Tom Shimabukuro, MD, from the CDC’s Immunization Safety Office, provided an update on vaccine safety. Overall, there were no new concerns detected in VAERS surveillance. Children aged 6 to 23 months showed an increased relative risk for seizures following IIV3 and IIV4, a finding similar to previous seasons.

The panel delayed a vote on the H5N1 vaccine after a discussion led by Sonja Olsen, PhD, from the CDC. Olsen provided an overview of disease epidemiology and results of cross reactivity for the H5N1 vaccine.

From November 2003 through May 2015, the WHO has documented 850 cases of H5N1 in humans across 16 countries, with 413 deaths. 

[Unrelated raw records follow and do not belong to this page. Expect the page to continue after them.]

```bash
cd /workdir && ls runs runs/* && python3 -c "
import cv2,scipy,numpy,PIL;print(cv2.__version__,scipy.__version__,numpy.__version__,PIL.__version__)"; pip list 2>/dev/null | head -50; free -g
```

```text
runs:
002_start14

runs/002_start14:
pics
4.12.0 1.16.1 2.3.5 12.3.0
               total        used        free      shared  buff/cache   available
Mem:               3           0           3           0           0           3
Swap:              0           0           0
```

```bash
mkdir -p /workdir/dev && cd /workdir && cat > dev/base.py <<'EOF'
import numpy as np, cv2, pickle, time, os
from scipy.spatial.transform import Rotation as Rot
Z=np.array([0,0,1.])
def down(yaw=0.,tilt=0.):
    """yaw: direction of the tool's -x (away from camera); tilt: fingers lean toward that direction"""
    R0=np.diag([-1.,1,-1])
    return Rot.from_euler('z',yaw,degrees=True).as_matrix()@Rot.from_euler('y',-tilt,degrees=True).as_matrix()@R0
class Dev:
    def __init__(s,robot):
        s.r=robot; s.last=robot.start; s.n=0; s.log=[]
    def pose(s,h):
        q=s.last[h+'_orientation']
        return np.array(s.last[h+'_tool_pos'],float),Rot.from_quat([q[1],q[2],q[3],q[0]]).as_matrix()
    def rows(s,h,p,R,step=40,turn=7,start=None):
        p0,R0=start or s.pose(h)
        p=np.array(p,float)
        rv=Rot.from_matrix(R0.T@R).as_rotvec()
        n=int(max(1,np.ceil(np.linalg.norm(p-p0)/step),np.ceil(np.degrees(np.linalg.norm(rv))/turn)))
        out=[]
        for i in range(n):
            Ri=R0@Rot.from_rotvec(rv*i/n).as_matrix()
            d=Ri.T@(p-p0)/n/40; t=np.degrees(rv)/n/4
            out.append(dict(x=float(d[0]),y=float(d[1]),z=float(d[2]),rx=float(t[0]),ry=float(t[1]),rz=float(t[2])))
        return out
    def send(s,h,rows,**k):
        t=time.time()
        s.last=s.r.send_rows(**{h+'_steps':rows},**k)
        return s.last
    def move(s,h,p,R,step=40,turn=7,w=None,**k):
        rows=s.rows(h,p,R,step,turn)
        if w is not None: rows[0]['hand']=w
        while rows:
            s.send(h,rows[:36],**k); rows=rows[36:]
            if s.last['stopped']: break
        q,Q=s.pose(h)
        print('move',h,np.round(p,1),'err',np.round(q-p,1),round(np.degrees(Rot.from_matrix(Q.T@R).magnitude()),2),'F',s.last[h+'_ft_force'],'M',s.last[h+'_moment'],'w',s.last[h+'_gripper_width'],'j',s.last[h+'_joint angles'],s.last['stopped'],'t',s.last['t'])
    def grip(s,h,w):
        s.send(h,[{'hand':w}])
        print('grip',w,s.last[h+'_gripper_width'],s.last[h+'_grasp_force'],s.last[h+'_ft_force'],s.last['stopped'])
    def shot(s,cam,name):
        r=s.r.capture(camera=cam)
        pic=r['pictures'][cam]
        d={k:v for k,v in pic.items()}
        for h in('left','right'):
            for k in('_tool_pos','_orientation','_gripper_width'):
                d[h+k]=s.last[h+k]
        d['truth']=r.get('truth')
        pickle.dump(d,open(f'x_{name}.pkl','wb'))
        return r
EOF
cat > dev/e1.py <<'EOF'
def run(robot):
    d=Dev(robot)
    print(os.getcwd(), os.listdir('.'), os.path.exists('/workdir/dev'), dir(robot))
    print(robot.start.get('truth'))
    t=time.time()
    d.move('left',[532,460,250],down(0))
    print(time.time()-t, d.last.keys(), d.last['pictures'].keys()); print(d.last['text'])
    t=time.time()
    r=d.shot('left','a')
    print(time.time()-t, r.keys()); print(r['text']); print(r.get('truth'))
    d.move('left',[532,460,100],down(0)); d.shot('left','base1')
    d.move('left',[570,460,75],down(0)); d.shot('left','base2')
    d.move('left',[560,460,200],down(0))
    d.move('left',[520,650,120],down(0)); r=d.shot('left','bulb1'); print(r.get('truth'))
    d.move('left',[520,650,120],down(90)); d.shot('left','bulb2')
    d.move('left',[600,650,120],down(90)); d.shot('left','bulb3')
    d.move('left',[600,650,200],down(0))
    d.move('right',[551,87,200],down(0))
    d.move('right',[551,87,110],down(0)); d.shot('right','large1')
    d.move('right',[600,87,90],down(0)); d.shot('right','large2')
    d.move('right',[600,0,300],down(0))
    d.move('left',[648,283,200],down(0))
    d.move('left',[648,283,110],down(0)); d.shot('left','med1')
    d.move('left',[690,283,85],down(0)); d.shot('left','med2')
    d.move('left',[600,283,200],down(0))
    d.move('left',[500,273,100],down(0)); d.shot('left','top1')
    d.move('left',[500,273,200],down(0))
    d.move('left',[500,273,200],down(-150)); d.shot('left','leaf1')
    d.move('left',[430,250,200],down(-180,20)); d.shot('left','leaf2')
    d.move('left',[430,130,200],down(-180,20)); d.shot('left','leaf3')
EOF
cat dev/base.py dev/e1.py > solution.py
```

In 2015, only three countries have reported cases of H5N1 in humans: China, Egypt, and Indonesia. In Egypt specifically, there has been a spike in cases, though this has been declining in recent weeks. Olsen said that this upsurge was likely due to an increase in the number of people exposed to infected poultry rather than any changes in the virus.

In the United States, experts have identified three different viruses in wild birds: H5N1 (a new reassortant), H5N8, and H5N2. 

The Q-Pan H5N1 vaccine was tested for cross reactivity against these strains. According to Olsen, the vaccine “offered some level of cross neutralization titers to a panel of H5N1 viruses from various clades, including newly emerging strains.” 

However, the vaccine did not have the same efficacy for other strains – it elicited no neutralizing antibodies for H5N8 and H5N2.

Olsen said she believes this lack of cross reactivity is due to the strains being evolutionarily distant.

The ACIP delayed a vote on the H5N1 influenza vaccine at this meeting, but officials said they will likely vote on recommendations for H5N1 vaccine use at a later date. In the meantime, officials with the CDC and WHO continue to monitor viral trends.

Reference

  1. Various presenters. Presented at: Meeting of the Advisory Committee on Immunization Practices. June 16, 2015. Atlanta.